Advocates push for law requiring life rings at Lake Michigan entry points in Indiana
INDIANAPOLIS (CBS) -- A group of water safety experts, and friends and families of drowning victims, pushed Wednesday to require life ring stations on piers and public access points along Lake Michigan in Indiana.
They headed to the Indiana Statehouse in Indianapolis Wednesday to argue in favor of the Lake Michigan Rescue Equipment Act.
The act – Indiana Senate Bill 253 – was written by state Sens. Rodney Pol (D-Chesterton) and Susan Glick (R-LaGrange). It passed out of the Indiana state Senate Natural Resources Committee unanimously in late January.
The Great Lakes Surf Rescue Project said five people testified Wednesday.
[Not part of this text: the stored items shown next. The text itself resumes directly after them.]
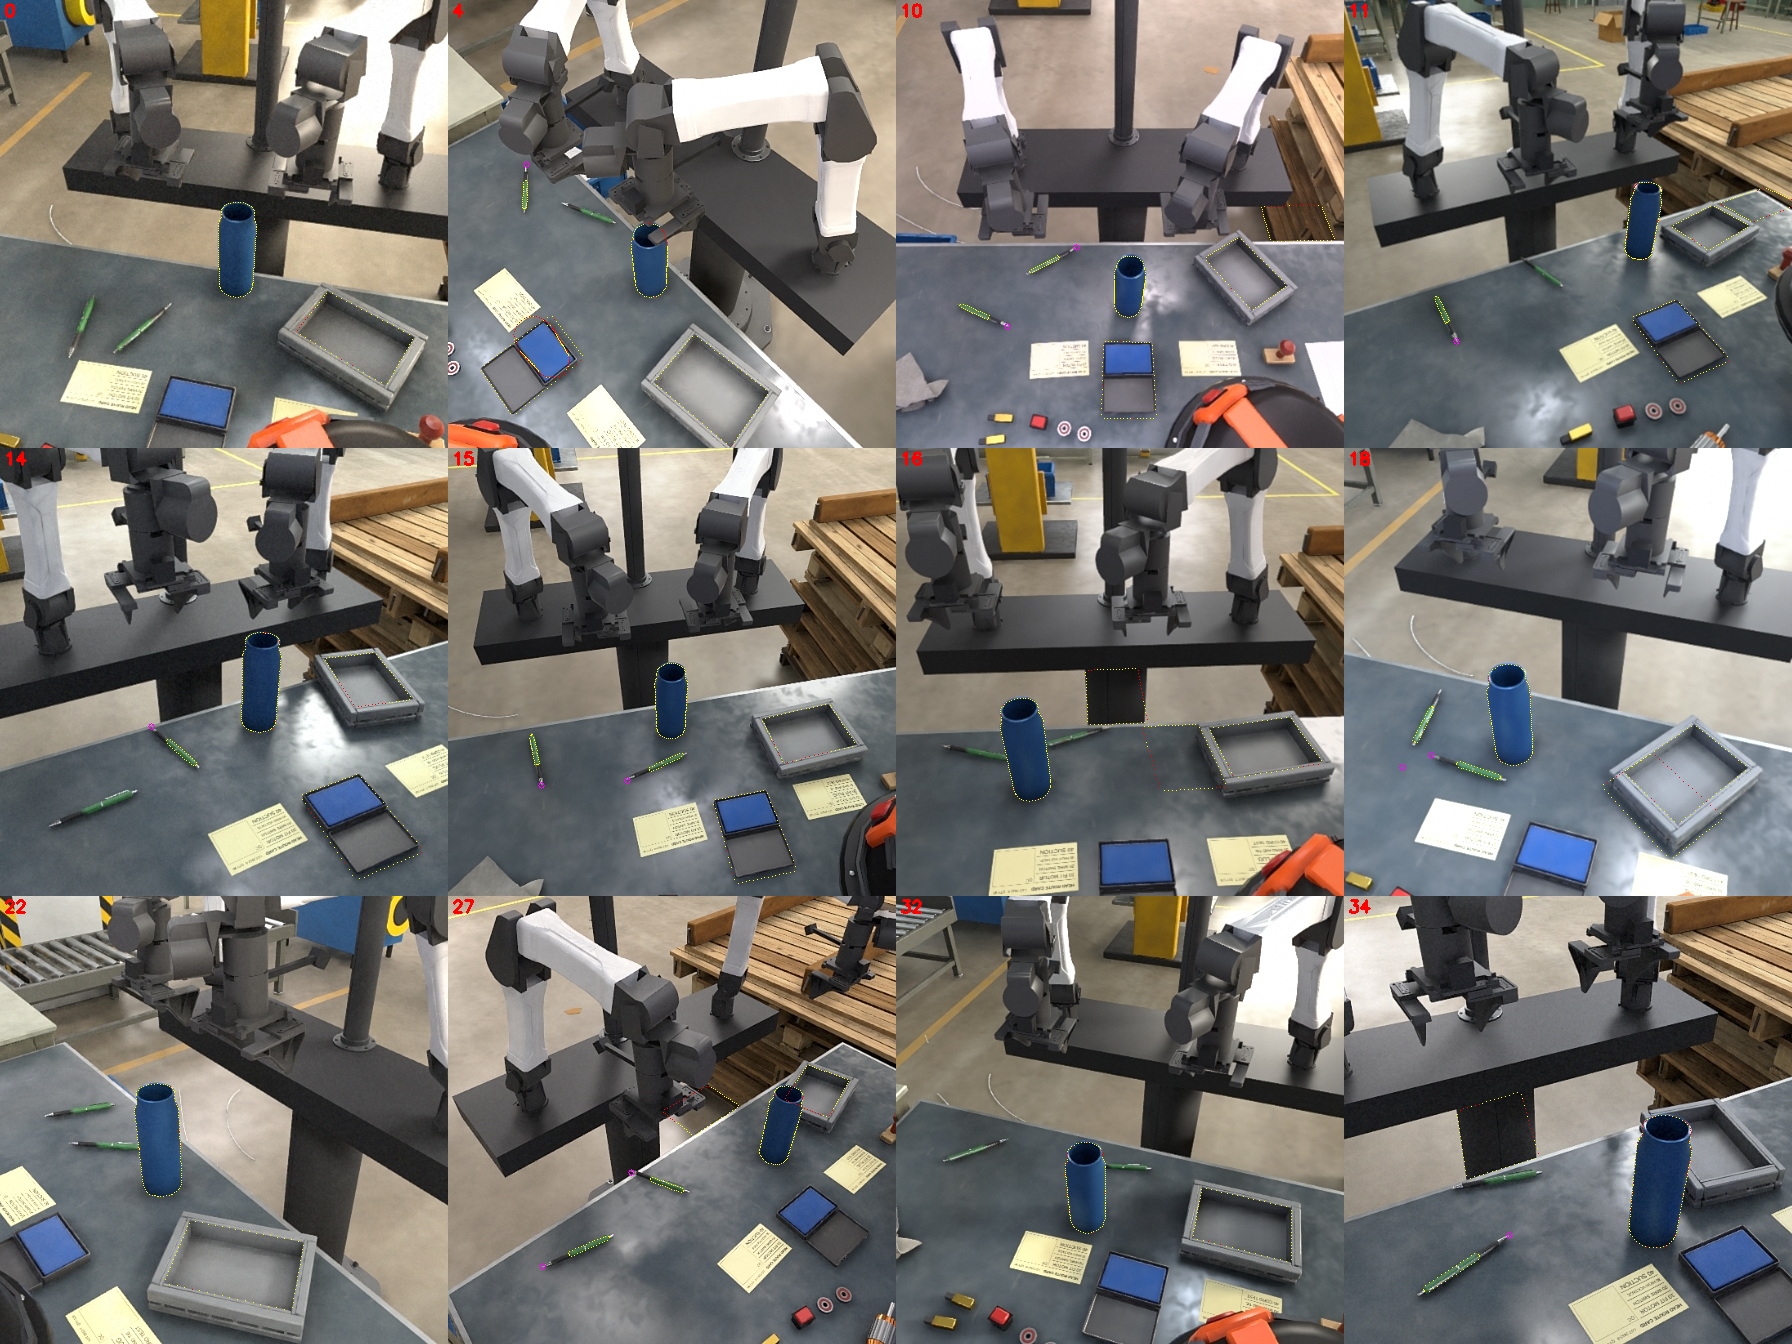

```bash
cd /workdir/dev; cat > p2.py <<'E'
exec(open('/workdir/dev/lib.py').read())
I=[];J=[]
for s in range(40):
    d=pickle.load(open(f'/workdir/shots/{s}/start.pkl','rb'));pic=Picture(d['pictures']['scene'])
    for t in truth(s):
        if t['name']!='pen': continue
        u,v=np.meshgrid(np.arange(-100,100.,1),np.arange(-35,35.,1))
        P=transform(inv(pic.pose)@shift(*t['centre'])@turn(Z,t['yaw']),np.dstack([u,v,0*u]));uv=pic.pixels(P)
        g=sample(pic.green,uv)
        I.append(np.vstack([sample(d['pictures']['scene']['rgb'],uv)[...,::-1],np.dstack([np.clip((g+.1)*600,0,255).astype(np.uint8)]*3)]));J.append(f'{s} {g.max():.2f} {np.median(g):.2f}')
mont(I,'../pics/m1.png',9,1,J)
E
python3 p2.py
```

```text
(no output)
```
They included Lynn Jaynes – a friend of Thomas Kenning, who drowned while trying to rescue a teenage girl at Porter Beach, Indiana; Greg Froese and Chris Borrink, the father and a family friend, respectively, of Chase Froese, 20, who drowned in 2015; and Dave Benjamin, a 2010 Lake Michigan near-drowning survivor and the cofounder of the Great Lakes Surf Rescue Project.
The Indiana House Natural Resources Committee is now considering the bill.